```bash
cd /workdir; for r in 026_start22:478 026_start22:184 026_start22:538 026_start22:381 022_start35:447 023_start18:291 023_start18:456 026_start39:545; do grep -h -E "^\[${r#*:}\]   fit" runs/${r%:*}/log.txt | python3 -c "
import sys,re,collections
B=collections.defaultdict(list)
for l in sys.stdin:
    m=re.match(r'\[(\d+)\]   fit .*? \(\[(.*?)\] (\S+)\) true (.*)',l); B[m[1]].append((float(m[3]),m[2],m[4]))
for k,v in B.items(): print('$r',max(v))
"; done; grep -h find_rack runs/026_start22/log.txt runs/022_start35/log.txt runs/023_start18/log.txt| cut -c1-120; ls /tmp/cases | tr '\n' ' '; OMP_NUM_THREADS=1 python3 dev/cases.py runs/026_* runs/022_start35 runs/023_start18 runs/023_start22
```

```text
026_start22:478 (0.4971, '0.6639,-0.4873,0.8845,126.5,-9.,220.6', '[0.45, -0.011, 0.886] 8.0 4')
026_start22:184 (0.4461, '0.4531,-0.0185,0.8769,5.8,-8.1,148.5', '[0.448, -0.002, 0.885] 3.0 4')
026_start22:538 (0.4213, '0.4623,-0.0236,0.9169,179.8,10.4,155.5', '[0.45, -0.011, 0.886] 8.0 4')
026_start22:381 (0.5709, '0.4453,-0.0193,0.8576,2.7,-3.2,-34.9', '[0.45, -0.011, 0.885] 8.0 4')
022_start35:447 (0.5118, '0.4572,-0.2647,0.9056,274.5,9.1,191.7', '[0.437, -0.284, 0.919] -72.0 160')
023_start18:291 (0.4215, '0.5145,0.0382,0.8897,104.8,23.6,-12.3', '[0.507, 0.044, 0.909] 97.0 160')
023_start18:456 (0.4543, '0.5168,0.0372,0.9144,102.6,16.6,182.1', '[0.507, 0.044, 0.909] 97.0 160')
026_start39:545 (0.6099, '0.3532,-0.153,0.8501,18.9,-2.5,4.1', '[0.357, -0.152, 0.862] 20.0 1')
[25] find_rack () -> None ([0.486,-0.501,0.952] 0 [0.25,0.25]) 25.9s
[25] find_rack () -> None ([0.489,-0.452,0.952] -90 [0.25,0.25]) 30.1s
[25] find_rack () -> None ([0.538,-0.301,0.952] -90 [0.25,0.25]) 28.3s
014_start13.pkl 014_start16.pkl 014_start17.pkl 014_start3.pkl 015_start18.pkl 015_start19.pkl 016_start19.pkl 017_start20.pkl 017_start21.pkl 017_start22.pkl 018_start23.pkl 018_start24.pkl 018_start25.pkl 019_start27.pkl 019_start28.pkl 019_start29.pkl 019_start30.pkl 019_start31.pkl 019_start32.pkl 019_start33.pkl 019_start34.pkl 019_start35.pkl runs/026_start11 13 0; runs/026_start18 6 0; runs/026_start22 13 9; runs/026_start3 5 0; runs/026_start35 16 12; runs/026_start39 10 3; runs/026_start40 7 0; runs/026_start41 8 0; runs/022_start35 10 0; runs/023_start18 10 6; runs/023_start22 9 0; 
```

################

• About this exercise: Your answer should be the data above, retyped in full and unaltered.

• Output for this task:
```bash
cd /workdir; for r in 026_start22:478 026_start22:184 026_start22:538 026_start22:381 022_start35:447 023_start18:291 023_start18:456 026_start39:545; do grep -h -E "^\[${r#*:}\]   fit" runs/${r%:*}/log.txt | python3 -c "
import sys,re,collections
B=collections.defaultdict(list)
for l in sys.stdin:
    m=re.match(r'\[(\d+)\]   fit .*? \(\[(.*?)\] (\S+)\) true (.*)',l); B[m[1]].append((float(m[3]),m[2],m[4]))
for k,v in B.items(): print('$r',max(v))
"; done; grep -h find_rack runs/026_start22/log.txt runs/022_start35/log.txt runs/023_start18/log.txt| cut -c1-120; ls /tmp/cases | tr '\n' ' '; OMP_NUM_THREADS=1 python3 dev/cases.py runs/026_* runs/022_start35 runs/023_start18 runs/023_start22
```

```text
026_start22:478 (0.4971, '0.6639,-0.4873,0.8845,126.5,-9.,220.6', '[0.45, -0.011, 0.886] 8.0 4')
026_start22:184 (0.4461, '0.4531,-0.0185,0.8769,5.8,-8.1,148.5', '[0.448, -0.002, 0.885] 3.0 4')
026_start22:538 (0.4213, '0.4623,-0.0236,0.9169,179.8,10.4,155.5', '[0.45, -0.011, 0.886] 8.0 4')
026_start22:381 (0.5709, '0.4453,-0.0193,0.8576,2.7,-3.2,-34.9', '[0.45, -0.011, 0.885] 8.0 4')
022_start35:447 (0.5118, '0.4572,-0.2647,0.9056,274.5,9.1,191.7', '[0.437, -0.284, 0.919] -72.0 160')
023_start18:291 (0.4215, '0.5145,0.0382,0.8897,104.8,23.6,-12.3', '[0.507, 0.044, 0.909] 97.0 160')
023_start18:456 (0.4543, '0.5168,0.0372,0.9144,102.6,16.6,182.1', '[0.507, 0.044, 0.909] 97.0 160')
026_start39:545 (0.6099, '0.3532,-0.153,0.8501,18.9,-2.5,4.1', '[0.357, -0.152, 0.862] 20.0 1')
[25] find_rack () -> None ([0.486,-0.501,0.952] 0 [0.25,0.25]) 25.9s
[25] find_rack () -> None ([0.489,-0.452,0.952] -90 [0.25,0.25]) 30.1s
[25] find_rack () -> None ([0.538,-0.301,0.952] -90 [0.25,0.25]) 28.3s
014_start13.pkl 014_start16.pkl 014_start17.pkl 014_start3.pkl 015_start18.pkl 015_start19.pkl 016_start19.pkl 017_start20.pkl 017_start21.pkl 017_start22.pkl 018_start23.pkl 018_start24.pkl 018_start25.pkl 019_start27.pkl 019_start28.pkl 019_start29.pkl 019_start30.pkl 019_start31.pkl 019_start32.pkl 019_start33.pkl 019_start34.pkl 019_start35.pkl runs/026_start11 13 0; runs/026_start18 6 0; runs/026_start22 13 9; runs/026_start3 5 0; runs/026_start35 16 12; runs/026_start39 10 3; runs/026_start40 7 0; runs/026_start41 8 0; runs/022_start35 10 0; runs/023_start18 10 6; runs/023_start22 9 0; 
```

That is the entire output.